Она подчеркнула последние слова — и он поразился ее проницательности: ей словно обо всем уже было известно…
V
Была у управления одна работа, к которой Александр Иванович всегда готовился, как к штурму, — ремонт коммунального моста, соединяющего обе части города. В назначенный день, разом, как правило, в шесть часов утра, перекрывал он мост с обеих сторон — и этот, отрезанный от всего города, повисший над рекой участок дороги превращался на какое-то время в сущий ад: гремели-трещали пневмомолотки, в пыли и дыму сновали-петляли машины, укатчики, грейдеры, воздух пропитывался запахом гудрона, горячего асфальта. Парализовалась работа многих предприятий: объезд был далеко, через дамбу. Времени на ремонт горисполком отпускал в обрез, санкции за просрочку разрабатывались жестокие — и в авральные дни Александр Иванович почти сутками пропадал на мосту: худел, чернел, пропитывался варовым чадом.

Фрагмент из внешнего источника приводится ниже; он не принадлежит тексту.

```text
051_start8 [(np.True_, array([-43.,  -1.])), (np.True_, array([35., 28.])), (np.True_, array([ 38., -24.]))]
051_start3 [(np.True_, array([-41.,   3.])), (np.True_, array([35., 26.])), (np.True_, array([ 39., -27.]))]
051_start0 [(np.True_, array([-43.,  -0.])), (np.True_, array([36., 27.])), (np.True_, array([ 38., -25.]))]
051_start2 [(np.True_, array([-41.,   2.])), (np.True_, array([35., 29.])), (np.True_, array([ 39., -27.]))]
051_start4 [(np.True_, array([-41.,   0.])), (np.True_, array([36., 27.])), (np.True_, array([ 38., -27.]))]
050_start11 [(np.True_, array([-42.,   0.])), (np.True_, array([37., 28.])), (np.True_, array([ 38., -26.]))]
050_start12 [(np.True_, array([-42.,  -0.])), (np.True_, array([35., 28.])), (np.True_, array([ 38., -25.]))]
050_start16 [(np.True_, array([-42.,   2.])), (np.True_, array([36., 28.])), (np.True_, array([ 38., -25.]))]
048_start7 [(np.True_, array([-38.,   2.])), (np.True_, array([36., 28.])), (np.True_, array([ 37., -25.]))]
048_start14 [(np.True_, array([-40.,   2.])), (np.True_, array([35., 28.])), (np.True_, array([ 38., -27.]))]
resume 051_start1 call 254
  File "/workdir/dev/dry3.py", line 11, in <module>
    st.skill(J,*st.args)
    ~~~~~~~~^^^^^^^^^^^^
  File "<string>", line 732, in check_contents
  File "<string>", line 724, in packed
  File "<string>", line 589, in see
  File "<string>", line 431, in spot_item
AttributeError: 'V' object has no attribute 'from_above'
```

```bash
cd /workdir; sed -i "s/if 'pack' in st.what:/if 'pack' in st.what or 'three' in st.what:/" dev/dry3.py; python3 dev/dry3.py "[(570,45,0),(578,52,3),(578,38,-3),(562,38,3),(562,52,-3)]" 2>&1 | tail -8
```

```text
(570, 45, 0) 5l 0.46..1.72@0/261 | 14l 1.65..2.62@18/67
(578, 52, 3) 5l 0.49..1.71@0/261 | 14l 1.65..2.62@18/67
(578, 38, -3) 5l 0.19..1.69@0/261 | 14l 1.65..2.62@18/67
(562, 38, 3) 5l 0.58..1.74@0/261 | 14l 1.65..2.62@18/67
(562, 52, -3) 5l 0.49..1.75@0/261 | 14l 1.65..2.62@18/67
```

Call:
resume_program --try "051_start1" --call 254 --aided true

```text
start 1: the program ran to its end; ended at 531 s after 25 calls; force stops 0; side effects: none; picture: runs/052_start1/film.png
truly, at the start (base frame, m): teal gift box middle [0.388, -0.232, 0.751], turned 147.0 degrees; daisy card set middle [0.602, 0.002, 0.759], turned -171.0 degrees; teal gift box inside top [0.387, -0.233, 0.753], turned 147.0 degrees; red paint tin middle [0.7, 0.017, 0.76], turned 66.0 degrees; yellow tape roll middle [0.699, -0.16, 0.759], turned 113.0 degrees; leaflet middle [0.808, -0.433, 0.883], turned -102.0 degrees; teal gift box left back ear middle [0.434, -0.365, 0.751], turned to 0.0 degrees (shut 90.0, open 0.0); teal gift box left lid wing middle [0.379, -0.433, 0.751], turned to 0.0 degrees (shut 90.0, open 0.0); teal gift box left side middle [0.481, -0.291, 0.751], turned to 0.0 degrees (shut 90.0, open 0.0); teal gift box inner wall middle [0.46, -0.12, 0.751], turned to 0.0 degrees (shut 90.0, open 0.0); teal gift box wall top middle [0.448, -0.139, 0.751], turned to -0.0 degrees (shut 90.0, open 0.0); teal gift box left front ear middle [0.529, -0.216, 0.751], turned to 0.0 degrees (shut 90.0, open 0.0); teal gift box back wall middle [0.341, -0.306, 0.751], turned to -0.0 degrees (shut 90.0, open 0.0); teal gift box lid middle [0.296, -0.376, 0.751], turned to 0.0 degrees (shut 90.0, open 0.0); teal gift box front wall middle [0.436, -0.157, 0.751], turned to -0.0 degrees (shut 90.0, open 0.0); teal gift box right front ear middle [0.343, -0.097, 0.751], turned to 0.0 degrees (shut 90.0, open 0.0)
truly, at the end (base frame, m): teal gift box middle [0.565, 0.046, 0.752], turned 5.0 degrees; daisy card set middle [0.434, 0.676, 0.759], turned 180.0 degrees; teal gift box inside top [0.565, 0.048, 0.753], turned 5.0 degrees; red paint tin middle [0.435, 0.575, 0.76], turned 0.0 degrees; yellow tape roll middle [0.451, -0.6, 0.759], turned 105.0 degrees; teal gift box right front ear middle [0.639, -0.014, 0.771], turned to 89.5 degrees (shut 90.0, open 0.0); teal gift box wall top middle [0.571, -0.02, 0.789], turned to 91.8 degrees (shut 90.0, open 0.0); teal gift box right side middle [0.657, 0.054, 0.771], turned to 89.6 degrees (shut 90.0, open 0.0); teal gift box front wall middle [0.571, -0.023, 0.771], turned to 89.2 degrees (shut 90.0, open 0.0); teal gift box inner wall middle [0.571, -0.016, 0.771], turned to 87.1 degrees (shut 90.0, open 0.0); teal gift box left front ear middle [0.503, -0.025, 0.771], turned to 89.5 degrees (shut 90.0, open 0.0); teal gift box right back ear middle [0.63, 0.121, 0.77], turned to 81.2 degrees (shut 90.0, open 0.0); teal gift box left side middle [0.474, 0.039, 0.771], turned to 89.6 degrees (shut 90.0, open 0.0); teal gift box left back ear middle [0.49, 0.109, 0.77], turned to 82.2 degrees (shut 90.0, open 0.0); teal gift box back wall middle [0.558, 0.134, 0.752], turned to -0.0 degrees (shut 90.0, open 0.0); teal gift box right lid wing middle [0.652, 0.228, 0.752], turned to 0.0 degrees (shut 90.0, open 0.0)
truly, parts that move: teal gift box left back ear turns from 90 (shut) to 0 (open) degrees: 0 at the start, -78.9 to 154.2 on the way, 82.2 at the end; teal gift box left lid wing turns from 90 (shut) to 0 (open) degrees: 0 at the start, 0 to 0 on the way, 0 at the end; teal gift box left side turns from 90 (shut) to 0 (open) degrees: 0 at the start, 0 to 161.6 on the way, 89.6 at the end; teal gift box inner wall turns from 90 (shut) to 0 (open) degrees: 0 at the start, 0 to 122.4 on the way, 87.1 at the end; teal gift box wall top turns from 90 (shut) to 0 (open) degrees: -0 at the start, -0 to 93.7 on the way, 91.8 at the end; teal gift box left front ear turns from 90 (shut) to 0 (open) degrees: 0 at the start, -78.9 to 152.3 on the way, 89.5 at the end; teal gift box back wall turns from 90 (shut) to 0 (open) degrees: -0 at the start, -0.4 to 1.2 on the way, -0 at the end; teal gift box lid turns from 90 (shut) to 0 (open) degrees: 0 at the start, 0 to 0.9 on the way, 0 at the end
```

— Ну сатана и сатана! — шутя отворачивала от него нос Надя.
Но ремонт моста многое и давал управлению: жесткие сроки позволяли Александру Ивановичу диктовать заинтересованным организациям свои условия. Ему выделяли людей, деньги. Добрую треть своей техники — особенно автотранспорт и компрессоры — он обновил только благодаря мосту.
Директор домостроительного комбината однажды отказал ему в людях — ссылаясь на нехватку кадров. Александр Иванович тотчас же отправил председателю горисполкома телеграмму: отсутствие такого-то количества людей удлиняет срок ремонта моста на столько-то дней. «Убытки, — указал он, — понесенные другими организациями, прошу отнести на счет виновного». Сумма убытков накручивалась внушительная — и директор ДСК сам привозил потом своих людей на мост и передавал их лично Александру Ивановичу.
Сейчас ремонт моста падал как раз на его отпуск — и он решил до отъезда поговорить об этом ремонте с руководителями отделов. С утра он набросал в ежедневнике кое-какие заметки к совещанию: в последний раз не все было отлажено с доставкой солярки, мало оказывалось холодильников, не довозили бутылочную воду. Но хуже всего отражалась на работе неорганизованность: людей то не хватало, то набиралось столько, что их приходилось отправлять назад, на предприятия. Получалось так потому, что на некоторых предприятиях рассуждали арифметически просто: сегодня, мол, у самих большая нужда в кадрах, не дадим никого, а вот завтра — выделим в два раза больше.
«Надо продумать за это самые наисуровейшие санкции», — записал он.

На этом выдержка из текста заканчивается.